Muitos dos agradecimentos por votos de aniversário ou de boas festas terão sido escritos pelo próprio ditador​

No acervo do GNF, actualmente em sistematização no âmbito do Arquivo Histórico das Farmácias, a correspondência mais remota, datada de 1939, ainda é da responsabilidade do Grémio Distrital dos Proprietários de Farmácia de Lisboa, presidido por Manuel Rodrigues Loureiro. Os estilhaços da II Guerra Mundial abatem-se sobre o país, oficialmente neutral. Com o preço dos produtos químicos a disparar (chegou a atingir 300 por cento), o garrote aperta-se. Em pouco tempo, são enviados para São Bento dois telegramas e outras tantas cartas. A de 17 de Outubro desse ano denuncia casos de concertação entre produtores nacionais para «redução nos descontos que constituem lucro da farmácia».


O Grémio rodeava-se de todos os cuidados quando se dirigia ao chefe do Governo

Mais de uma década volvida, em 12 de Abril de 1950, Almeida Pinto, presidente do Grémio, pede a intervenção de Salazar para remover do Decreto n.º 37.762 o artigo 12.º, que autorizava o fornecimento de medicamentos por serviços de instituições enquadradas na Federação das Caixas de Previdência, fazendo concorrência às farmácias. Tratava-se de uma nova tentativa, depois de um telegrama alertar para a «possibilidade de ruína» do sector, se a norma entrasse em vigor. Entrou mesmo, a 24 de Abril, porque aos costumes Salazar nada dizia, a não ser através dos protocolares cartões-de-visita.

O chefe do Governo também se terá fechado em copas ao receber, em Março de 1955, uma carta de seis farmacêuticos da Avenida da Igreja, em Lisboa – cujo envio se presume, embora a cópia disponível não indique a data exacta, limitando-se a identificar os signatários. Dirigida ao «ilustre catedrático e presidente do Conselho de Ministros», alinhava um rol de queixas: elevados encargos a que eram obrigados, autorização de instalação de novas farmácias no bairro de Alvalade e venda de medicamentos em serviços públicos, retirando-lhes clientela. A missiva deve ter seguido directamente para o arquivo governamental, porque não há vestígios de resposta.

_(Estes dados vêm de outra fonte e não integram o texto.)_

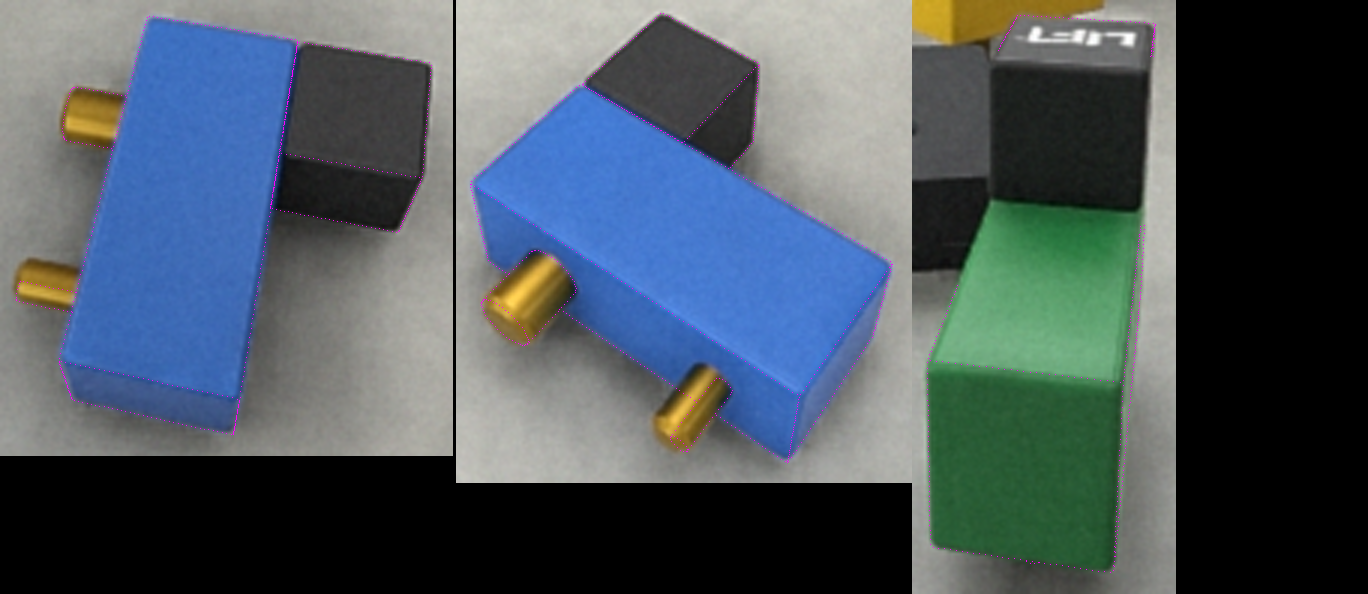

Um telegrama que procura demonstrar total fidelidade ao regime

«Apreciando as insólitas declarações do Pandita Nehru e do governador de Cantão, lavra o seu veemento [sic] protesto contra a pretensão de interferências extranhas [sic] à soberania portuguesa, nas províncias lusitanas de [sic] Índia e Macau». Vertidas em telegrama de 17 de Fevereiro de 1950, as palavras de Almeida Pinto perdem em respeito pela língua pátria – e em desconhecimento geopolítico, porque Macau não estava sob ameaça – o que ganham em pressa de mostrar fidelidade ao regime. Perante os sinais de que o cerco às possessões lusas na costa indiana começava a apertar-se, o GNF entra no cortejo de instituições que juram defender “Portugal do Minho a Timor”.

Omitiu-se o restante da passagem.